Mann's productivity writing was credited as an influence by figures outside the technology world. In a 2008 Slate article on presidential productivity, political journalist John Dickerson wrote that he had adopted Mann's approach to managing email and quoted his advice; Dickerson later referenced Mann in his 2020 book on the U.S. presidency, The Hardest Job in the World. Actor and comedian Rob Corddry discussed Mann's work and his own use of Mac productivity tools during a 2012 Macworld panel appearance alongside Mann.

=== Videos ===
In early 2009, Mann produced a short video series, Most Days. On February 26, 2007, Mann launched The Merlin Show, a video podcast primarily dedicated to long-form interviews. Mann has also published a long-running series of video shorts named That Phone Guy.

=== Other work ===
Mann has been described as the "inventor" of the Hipster PDA, a paper-based, DIY personal organizer that uses design cues found in David Allen's Getting Things Done. Mann is also known for his work with Quicksilver, a program used for quickly executing actions from the keyboard in macOS.

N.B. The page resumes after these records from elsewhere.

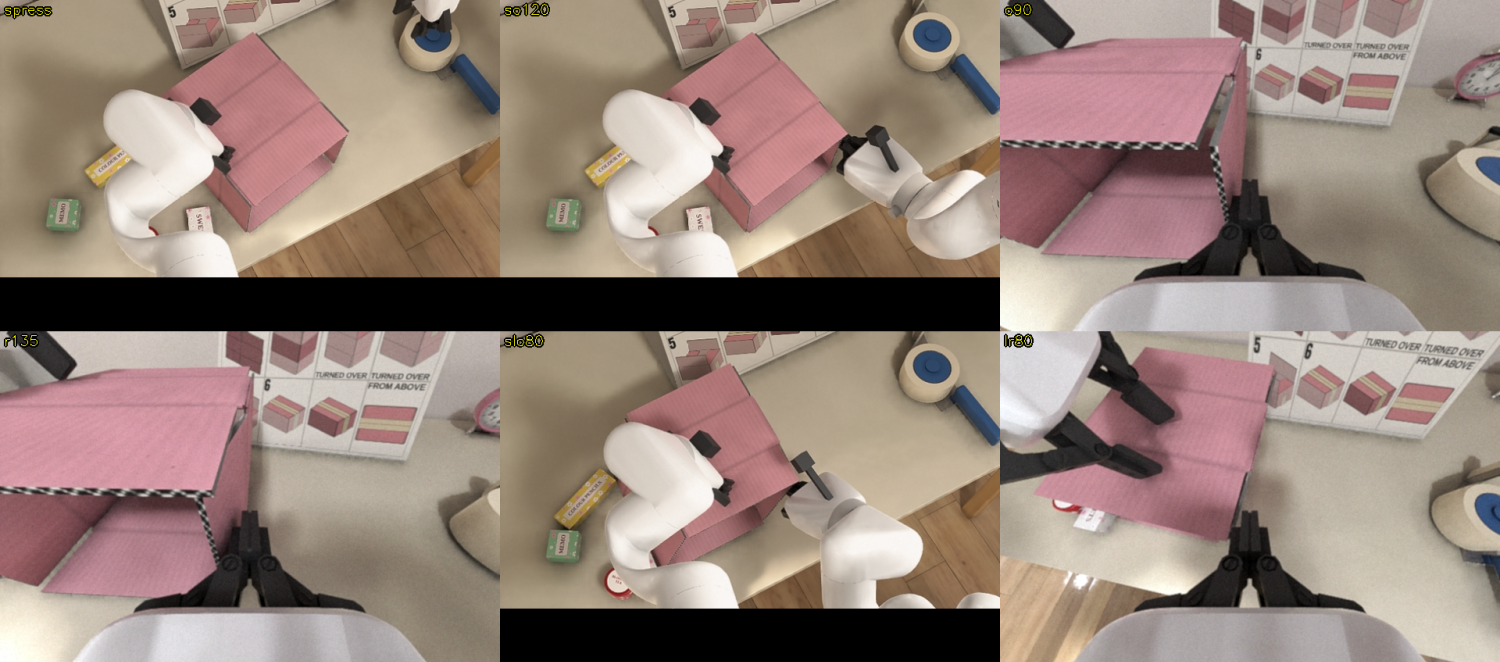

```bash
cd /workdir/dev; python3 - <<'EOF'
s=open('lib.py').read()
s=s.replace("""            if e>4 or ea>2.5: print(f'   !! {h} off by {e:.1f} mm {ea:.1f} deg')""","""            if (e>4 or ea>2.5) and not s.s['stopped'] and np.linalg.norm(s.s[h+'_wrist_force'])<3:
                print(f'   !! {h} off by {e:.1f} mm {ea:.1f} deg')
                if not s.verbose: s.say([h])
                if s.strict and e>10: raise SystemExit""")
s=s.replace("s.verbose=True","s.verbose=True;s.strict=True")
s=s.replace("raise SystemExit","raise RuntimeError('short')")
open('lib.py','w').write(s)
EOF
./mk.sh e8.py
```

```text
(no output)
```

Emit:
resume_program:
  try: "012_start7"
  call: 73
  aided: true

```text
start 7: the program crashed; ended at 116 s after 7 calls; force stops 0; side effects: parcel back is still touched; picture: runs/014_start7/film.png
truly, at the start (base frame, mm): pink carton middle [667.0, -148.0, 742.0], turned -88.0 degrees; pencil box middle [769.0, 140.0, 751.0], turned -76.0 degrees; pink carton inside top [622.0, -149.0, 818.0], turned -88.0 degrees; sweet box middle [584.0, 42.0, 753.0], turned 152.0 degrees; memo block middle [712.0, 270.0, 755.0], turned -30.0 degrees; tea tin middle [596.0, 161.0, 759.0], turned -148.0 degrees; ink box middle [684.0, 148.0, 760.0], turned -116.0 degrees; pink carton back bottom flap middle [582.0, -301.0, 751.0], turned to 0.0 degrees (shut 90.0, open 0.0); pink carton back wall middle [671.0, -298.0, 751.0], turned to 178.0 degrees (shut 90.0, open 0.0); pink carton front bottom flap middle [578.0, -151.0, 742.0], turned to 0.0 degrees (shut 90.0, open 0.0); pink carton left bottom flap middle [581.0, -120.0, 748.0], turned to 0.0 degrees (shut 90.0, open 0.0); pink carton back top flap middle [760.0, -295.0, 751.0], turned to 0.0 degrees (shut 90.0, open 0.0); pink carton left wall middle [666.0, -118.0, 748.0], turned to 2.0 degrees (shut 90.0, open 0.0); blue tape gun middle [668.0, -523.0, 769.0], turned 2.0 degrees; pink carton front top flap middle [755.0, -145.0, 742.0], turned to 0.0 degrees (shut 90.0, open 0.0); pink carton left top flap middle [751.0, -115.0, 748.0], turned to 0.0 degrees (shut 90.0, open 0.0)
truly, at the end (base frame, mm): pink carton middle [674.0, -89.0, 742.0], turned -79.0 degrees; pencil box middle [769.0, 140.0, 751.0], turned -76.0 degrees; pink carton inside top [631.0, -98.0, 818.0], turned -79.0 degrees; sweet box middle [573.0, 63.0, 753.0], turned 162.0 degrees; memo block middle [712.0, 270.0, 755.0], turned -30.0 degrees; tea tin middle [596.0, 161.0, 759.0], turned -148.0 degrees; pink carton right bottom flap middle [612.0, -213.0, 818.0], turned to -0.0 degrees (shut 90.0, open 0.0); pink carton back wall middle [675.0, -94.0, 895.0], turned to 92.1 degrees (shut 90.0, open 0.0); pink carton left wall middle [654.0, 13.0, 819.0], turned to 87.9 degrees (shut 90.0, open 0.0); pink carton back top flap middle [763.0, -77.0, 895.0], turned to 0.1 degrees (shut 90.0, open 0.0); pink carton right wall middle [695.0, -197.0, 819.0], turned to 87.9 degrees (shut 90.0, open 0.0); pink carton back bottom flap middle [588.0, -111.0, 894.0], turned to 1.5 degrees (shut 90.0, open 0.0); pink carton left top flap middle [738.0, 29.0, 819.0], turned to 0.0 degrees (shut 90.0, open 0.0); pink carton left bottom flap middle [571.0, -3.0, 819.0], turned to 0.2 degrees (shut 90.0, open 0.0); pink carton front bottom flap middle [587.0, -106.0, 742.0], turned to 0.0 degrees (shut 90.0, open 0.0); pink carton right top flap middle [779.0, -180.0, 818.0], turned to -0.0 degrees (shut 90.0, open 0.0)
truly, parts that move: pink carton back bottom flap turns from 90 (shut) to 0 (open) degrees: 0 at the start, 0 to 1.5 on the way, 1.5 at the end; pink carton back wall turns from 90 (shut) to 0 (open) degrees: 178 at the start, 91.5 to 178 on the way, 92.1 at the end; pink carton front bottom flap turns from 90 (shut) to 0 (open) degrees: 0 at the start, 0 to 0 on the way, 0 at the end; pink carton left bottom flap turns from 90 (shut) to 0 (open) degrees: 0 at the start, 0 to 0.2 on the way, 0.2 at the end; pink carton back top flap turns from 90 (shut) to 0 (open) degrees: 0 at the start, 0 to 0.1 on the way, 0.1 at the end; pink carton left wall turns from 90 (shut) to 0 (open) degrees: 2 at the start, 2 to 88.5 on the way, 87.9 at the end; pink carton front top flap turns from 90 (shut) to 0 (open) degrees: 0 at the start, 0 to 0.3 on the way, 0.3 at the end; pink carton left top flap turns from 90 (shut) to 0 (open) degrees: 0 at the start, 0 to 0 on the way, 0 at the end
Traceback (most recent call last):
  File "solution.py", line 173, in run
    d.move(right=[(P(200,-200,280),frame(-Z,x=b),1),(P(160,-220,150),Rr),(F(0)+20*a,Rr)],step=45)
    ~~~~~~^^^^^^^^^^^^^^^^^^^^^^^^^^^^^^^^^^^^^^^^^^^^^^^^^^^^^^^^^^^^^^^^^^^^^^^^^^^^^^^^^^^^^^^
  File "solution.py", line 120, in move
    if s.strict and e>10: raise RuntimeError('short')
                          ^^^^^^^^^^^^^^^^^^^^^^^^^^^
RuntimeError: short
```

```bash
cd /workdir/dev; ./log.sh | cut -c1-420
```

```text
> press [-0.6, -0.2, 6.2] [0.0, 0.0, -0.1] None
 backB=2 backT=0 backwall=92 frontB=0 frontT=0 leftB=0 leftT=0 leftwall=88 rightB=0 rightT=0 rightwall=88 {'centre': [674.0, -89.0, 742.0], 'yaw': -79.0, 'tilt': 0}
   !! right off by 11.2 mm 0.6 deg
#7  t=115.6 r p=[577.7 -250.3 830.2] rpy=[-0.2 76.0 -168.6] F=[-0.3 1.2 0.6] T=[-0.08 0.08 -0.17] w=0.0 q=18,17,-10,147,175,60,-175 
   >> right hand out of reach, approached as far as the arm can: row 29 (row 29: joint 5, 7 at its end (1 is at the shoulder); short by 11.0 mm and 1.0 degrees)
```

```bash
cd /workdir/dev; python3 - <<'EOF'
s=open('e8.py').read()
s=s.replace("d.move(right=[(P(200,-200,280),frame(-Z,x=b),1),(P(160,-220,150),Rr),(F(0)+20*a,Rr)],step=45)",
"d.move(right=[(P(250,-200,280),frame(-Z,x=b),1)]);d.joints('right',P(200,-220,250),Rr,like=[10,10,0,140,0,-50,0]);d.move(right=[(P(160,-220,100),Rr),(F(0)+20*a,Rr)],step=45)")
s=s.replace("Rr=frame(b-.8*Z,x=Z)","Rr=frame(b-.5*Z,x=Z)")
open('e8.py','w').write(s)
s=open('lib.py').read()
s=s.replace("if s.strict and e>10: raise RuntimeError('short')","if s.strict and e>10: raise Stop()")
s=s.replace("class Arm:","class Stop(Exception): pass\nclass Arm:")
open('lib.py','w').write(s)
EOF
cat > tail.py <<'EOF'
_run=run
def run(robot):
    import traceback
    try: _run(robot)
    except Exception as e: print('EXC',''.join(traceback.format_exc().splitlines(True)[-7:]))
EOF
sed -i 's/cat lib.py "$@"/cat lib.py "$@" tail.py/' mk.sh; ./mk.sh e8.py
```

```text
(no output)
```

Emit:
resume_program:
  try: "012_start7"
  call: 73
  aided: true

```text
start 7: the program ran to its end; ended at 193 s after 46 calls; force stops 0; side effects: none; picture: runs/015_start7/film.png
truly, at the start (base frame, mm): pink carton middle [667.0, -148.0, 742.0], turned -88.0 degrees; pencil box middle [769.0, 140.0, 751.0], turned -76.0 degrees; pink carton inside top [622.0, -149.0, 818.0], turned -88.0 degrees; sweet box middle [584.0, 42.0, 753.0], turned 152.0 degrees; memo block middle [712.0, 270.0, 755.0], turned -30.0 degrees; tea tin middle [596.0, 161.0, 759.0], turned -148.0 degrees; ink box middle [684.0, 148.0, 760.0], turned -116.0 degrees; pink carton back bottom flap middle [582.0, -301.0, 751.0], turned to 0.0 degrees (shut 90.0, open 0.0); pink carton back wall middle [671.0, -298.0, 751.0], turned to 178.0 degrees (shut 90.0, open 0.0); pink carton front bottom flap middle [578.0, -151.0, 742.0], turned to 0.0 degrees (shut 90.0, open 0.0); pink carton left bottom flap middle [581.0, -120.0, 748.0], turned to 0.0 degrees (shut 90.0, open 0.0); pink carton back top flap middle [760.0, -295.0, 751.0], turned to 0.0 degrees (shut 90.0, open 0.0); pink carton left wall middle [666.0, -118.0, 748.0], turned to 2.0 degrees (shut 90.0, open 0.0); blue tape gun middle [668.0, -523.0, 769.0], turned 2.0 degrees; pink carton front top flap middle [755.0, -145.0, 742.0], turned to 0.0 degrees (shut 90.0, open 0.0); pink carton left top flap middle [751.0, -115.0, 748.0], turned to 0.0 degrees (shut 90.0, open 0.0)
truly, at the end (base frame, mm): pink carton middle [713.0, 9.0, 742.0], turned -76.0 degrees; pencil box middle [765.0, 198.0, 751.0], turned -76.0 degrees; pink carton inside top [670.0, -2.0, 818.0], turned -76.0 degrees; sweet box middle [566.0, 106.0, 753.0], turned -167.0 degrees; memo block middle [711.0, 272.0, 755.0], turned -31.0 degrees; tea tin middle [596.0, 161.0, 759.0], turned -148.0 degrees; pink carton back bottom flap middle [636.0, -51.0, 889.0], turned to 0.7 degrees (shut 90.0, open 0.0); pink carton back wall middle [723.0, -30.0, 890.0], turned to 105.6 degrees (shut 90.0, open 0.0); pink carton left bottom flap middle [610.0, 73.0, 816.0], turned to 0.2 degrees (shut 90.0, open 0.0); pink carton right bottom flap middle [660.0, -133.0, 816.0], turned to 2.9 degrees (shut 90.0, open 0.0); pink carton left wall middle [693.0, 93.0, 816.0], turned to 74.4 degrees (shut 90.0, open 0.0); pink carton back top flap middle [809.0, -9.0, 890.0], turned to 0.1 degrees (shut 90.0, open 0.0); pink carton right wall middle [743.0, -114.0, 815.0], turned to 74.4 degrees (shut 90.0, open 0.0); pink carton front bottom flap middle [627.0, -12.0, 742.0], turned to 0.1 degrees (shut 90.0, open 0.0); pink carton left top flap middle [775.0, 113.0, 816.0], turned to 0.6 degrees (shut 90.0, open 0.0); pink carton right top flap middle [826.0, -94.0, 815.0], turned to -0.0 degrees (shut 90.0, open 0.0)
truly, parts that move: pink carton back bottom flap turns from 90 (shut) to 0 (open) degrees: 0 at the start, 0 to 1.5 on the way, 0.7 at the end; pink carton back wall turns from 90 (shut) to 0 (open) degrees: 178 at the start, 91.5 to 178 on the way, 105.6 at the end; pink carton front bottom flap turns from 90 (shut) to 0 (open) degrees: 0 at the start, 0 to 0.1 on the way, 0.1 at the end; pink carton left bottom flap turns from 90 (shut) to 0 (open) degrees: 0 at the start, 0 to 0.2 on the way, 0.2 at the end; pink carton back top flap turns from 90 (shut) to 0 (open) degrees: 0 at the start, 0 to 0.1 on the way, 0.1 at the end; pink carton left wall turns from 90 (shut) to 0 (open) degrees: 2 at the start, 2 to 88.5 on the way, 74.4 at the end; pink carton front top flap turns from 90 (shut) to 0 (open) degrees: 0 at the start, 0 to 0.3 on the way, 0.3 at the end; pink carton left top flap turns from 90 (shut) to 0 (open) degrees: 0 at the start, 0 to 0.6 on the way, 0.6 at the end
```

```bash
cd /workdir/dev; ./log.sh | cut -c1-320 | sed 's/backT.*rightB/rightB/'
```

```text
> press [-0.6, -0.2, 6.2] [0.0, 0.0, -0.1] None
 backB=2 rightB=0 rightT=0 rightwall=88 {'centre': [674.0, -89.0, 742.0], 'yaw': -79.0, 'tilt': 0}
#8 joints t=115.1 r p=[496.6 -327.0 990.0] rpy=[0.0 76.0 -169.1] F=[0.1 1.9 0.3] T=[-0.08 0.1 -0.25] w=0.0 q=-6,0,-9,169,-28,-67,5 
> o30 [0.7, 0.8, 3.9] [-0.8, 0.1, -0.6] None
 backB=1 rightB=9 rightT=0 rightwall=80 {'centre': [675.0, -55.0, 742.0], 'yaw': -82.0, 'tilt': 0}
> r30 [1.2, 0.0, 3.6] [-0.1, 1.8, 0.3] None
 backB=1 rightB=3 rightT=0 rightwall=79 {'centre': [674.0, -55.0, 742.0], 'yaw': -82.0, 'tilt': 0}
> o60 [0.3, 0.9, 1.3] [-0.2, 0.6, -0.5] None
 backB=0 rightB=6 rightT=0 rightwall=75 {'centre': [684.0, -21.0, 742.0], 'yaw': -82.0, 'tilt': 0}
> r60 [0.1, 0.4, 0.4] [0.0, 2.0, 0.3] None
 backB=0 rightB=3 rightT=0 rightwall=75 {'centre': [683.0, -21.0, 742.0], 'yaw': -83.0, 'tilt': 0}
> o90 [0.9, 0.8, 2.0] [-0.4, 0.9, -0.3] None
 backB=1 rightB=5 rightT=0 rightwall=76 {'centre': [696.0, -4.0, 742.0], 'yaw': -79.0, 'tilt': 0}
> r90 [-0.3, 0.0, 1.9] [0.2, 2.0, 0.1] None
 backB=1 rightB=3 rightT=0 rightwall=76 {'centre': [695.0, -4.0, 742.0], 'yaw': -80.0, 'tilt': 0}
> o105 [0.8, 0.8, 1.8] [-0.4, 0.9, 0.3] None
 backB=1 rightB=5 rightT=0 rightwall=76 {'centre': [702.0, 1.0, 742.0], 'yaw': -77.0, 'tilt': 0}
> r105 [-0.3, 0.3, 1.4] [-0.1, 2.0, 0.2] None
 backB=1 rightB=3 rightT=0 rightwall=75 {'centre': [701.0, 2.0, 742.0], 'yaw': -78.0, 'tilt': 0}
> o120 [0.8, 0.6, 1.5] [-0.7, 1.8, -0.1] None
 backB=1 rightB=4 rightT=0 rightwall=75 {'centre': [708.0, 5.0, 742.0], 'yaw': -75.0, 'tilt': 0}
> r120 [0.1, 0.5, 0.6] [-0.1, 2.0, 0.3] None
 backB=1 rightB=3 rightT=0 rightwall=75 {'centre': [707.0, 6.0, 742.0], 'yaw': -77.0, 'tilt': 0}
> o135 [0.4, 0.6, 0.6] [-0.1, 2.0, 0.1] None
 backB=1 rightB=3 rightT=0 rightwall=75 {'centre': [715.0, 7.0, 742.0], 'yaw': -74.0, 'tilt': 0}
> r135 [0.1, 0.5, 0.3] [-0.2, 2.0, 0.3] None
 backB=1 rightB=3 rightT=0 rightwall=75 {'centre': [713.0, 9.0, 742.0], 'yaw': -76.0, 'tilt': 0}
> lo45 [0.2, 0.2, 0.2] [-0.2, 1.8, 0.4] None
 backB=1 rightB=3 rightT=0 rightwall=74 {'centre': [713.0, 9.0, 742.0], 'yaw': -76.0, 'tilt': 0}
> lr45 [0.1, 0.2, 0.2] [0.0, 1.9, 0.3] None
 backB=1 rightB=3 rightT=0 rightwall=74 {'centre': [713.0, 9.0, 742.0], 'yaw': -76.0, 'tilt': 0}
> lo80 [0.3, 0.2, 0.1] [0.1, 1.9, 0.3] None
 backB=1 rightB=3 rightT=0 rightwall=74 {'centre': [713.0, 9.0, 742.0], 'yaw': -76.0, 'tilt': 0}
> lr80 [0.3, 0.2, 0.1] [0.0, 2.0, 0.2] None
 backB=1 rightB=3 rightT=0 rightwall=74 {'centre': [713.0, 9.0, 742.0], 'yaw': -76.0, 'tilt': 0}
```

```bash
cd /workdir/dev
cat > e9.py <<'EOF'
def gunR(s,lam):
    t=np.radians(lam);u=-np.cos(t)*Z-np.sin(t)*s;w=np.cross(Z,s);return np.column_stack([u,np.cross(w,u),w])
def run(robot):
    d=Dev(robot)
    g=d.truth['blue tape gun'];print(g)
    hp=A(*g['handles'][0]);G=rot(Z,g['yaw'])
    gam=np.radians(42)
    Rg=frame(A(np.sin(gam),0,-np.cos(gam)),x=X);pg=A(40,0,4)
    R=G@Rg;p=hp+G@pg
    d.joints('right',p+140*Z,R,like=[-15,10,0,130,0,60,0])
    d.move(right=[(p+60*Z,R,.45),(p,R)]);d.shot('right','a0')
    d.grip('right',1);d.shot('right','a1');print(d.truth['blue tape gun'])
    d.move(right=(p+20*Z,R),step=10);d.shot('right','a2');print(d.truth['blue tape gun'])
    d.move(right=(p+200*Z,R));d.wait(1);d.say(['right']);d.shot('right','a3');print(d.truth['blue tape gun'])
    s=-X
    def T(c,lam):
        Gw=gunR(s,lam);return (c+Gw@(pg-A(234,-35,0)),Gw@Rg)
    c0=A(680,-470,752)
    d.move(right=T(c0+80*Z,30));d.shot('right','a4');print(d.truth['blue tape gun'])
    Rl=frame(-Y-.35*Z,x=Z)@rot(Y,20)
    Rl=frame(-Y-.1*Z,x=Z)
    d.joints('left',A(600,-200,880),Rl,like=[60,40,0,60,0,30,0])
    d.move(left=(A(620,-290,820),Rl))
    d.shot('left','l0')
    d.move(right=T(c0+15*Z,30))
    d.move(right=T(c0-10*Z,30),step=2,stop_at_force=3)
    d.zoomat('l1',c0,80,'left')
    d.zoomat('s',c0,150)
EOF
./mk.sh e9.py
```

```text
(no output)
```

Mann was a member of the Tallahassee, Florida-based indie rock band Bacon Ray from 1994 to 1999. He started a cover song project of Will Oldham's song "I Am a Cinematographer".

==Personal life==
Mann started treatment for attention deficit disorder in 2008, something which he says helped his focus. He occasionally talks about his experiences with ADHD on his Back to Work podcast on the 5by5 network.

Mann resides in San Francisco, California, with his wife and child.